= New York Women's Agenda =

The New York Women’s Agenda (NYWA) is an umbrella organization of women's groups in the New York City metropolitan area. Its membership consists of both nonprofit women's organizations and individuals.

==About NYWA==

Founded in 1992 by Elinor Guggenheimer, NYWA is a nonprofit organization dedicated to bettering the lives of women and children of New York.

NYWA's members represent the diversity of New York City and include community-based groups; religious, ethnic, and political groups; professional associations; and issues-based groups. Through NYWA, these groups unite to work on issues of common interest and to advocate for public policy.

==Agendas==

NYWA is involved in various activities which focus on a broad range of public policy issues that affect the quality of life of women and their families. These are grouped into three main areas, or "agendas" that are the focus of NYWA's work each year.

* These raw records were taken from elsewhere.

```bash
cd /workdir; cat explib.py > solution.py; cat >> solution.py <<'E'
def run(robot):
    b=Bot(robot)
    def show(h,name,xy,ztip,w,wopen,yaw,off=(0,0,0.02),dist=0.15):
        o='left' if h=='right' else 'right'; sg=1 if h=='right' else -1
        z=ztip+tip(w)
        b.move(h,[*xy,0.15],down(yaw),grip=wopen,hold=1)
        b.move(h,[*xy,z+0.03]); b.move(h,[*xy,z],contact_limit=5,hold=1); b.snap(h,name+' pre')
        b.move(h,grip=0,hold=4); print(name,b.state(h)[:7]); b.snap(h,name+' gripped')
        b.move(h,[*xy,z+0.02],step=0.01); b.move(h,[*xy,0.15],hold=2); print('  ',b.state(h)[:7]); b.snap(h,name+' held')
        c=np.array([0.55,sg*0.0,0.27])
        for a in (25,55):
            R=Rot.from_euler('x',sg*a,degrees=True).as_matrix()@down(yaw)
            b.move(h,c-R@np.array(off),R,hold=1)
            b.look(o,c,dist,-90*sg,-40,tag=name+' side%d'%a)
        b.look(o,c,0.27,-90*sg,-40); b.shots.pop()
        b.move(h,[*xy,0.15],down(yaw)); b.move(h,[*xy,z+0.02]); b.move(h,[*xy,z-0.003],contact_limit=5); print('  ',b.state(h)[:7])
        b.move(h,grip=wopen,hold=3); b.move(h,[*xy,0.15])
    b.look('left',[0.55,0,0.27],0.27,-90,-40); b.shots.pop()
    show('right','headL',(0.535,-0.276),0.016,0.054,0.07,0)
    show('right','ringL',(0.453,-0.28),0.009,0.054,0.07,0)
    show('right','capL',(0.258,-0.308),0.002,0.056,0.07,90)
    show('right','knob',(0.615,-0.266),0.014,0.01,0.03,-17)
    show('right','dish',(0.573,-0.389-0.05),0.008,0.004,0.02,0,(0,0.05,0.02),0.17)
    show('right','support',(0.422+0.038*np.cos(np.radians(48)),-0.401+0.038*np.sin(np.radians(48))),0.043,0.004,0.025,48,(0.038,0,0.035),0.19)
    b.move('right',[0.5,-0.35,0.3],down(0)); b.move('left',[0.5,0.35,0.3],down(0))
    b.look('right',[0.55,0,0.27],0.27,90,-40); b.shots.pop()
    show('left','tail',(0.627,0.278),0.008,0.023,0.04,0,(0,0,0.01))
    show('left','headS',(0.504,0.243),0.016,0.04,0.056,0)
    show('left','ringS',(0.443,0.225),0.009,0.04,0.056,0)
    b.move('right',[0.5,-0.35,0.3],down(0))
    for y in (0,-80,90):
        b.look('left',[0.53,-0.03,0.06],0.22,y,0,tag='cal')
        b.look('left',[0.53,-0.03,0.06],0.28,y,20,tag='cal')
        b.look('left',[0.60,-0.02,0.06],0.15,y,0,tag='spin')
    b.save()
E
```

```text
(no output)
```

- Governmental Affairs Agenda: Their most recent success was the Fair Pay Forum held at Hunter College in December 2008 featuring Lilly Ledbetter which stimulated passage of the Lilly Ledbetter Fair Pay Act of 2009. "The legislation expanded workers’ rights to sue in this kind of case, and relaxed the statute of limitations, restarting the six-month clock every time the worker receives a paycheck." For the most current information, go to NYWA/EPCNYC BLOG: www.nywaepcnyc.org
- Economic Security Agenda: Most recently, NYWA has developed the Strategic Business Leadership program with the School of Continuing and Professional Studies, New York University, Department of Leadership and Human Capital Management. This program is tailored specifically towards women leaders of profit and nonprofit organizations and government agencies who are looking to improve their leadership skills and increase their organization’s effectiveness. Participants in this program receive an Executive Certificate in Strategic Business Leadership.
- Quality of Life Agenda: focuses on what may improve living conditions for New York women and their families, including affordability of housing, the physical environment, recreation, health, safety, culture, and the sense of community.

==Programs==

- Financial Literacy: Financial literacy was first addressed in 1998 when Muriel Siebert was NYWA president. Now, in conjunction with the Manhattan Chamber of Commerce NYWA created The New York City Financial Literacy Guide for Girls and Women. "Women are in a special need of becoming financially literate. Yet women often do not want to admit their problems in money management. This Guide provides numerous different resources including self-study possibilities as well as workshops, courses and events."
- New York Breaks the Silence Together: This program was begun by Linda Fairstein, former chief of the Manhattan District Attorney's sex crimes unit because, "We lose the victims before the trial...The victims withdraw, choose not to prosecute, some because of fear of reprisal, some because of the psychological feelings involved. The perception has been nationally...that these cases don't do well in the system"
- New York Reads Together: This is the first citywide book discussion project to foster literacy. Supported by the New York City school system and nationally known newscaster Roz Abrams, it is one of NYWA's most successful programs. At its 2005 commencement, Pace University President David A. Caputo honored Roz Abrams's work on this program, "You serve as cochair of the New York Reads Together Program, a program of New York’s Women’s Agenda that aims to foster citywide discussions based on people all reading the same book at the same time."

==Star Breakfast==

In 2008, the Star Breakfast presented the inaugural Elinor Guggenheimer Lifetime Achievement Award to Barbara Walters. Honored speakers were New York City mayor Michael Bloomberg and first lady of New York State Michelle Paterson. In 2009, Gloria Steinem presented this award to Jane Fonda. Michelle Paterson was honored speaker.